Malaikat Mikail adalah termasuk salah satu diantara 4 Malaikat yang menjadi pembesar seluruh Malaikat. Dalam sebuah sumber dinyatakan bahwa ia diciptakan oleh Allah Swt, sesudah Malaikat Israfil dengan selisih kira-kira 500 tahun lamanya. Seluruh anggota tubuhnya terbuat dari nur (cahaya) dan berbulu za’faran. Yang istimewa, ada satu juta wajah diatas setiap bulu-bulu yang dimilikinya. Dan setiap wajah memiliki sejuta mata. Padahal, tiap mata yang ada senantiasa menangis untuk memohon rahmat bagi orang-orang mukmin yang berdosa. Di samping itu, kelebihan yang dimiliki adalah tiap wajah mempunyai mulut sebanyak 1 juta, yang mana mulut tersebut memiliki lidah dengan jumlah yang sama dan menguasai satu juta macam bahasa. Padahal setiap lisan yang dimiliki membaca istighfar untuk orang-orang mukmin yang berdosa. Dari sekian banyak mata yang ada, maka senantiasa meneteskan air mata sejumlah tujuh ribu tetesan. Lalu dari tiap tetesan air mata itu ALLAH menciptakan malaikat sejenis yang serupa dengan bentuk Malaikat Mikail. Tugas mereka adalah membaca tasbih hingga hari Kiamat. Mereka itu bernama KARUBIYUN. Di samping bertasbih, mereka juga memiliki tugas sebagai pembantu Malaikat Mikail menjalankan tugas, yaitu membagi hujan, menjaga tumbuh-tumbuhan, buah-buahan, serta membagi rizeki. Dan sebutkan dalam sebuah keterangan, untuk menjaga kelangsungan kehidupan makhluk di dalam laut, buah – buahan di pohon maupun tumbuh – tumbuhan yang berada di atas bumi, maka ALLAH mengutus seorang malaikat untuk menjaganya. Jadi, satu butir buah misalnya akan senantiasa dijaga oleh seorang malaikat. Disamping bertugas membagi rezeki dan hujan, Malaikat Mikail juga sering mendampingi Malaikat Jibril dalam menjalankan tugas – tugasnya. Di antara tugas yang pernah dilakukan bersama Malaikat Jibril adalah :

A. Ketika Malaikat jibril menjalankan tugas membelah dada Nabi muhammad Saw. Untuk dicuci hatinya karna akan diisi dengan iman, islam, yakin dan sifat hilim. Ketika itu peran Malaikat Mikail tidak kalah penting. Beliaulah yang mengambil air Al-Kautsar (air zam-zam) untuk akhirnya dijadikan sebagai pencuci hati Nabi Muhammad Saw.

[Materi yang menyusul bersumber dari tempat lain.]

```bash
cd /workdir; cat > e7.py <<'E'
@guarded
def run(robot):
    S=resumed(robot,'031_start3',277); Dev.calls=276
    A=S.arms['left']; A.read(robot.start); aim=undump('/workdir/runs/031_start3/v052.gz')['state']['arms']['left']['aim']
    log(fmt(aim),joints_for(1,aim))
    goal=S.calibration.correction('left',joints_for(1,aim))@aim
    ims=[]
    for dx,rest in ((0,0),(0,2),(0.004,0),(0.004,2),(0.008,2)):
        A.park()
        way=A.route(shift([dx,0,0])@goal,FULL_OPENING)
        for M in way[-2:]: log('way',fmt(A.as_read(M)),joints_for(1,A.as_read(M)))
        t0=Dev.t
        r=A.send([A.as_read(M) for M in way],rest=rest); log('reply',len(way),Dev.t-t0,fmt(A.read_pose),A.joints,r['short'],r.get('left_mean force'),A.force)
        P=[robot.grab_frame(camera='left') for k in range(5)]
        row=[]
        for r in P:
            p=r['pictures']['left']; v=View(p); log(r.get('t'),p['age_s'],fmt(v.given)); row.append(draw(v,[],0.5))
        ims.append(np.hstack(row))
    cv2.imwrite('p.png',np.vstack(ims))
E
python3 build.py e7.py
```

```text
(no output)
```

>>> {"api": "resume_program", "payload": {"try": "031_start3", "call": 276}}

B. Saat Nabi Muhammad Saw. mendapat kepercayaan untuk melakukan ISRA’ dan Mi’raj, Malaikat Mikail besama Jibril ikut mendampingi beliau selama perjalanan.

C. Malaikat Mikail juga sebagai pesuruh ALLAH untuk menyampaikan lembaran kepada Malaikat Maut. Dalam lembaran itu tertulis sangat detail nama, tempat, dan sebab musabab pencabutan nyawa bagi orang yang di maksud.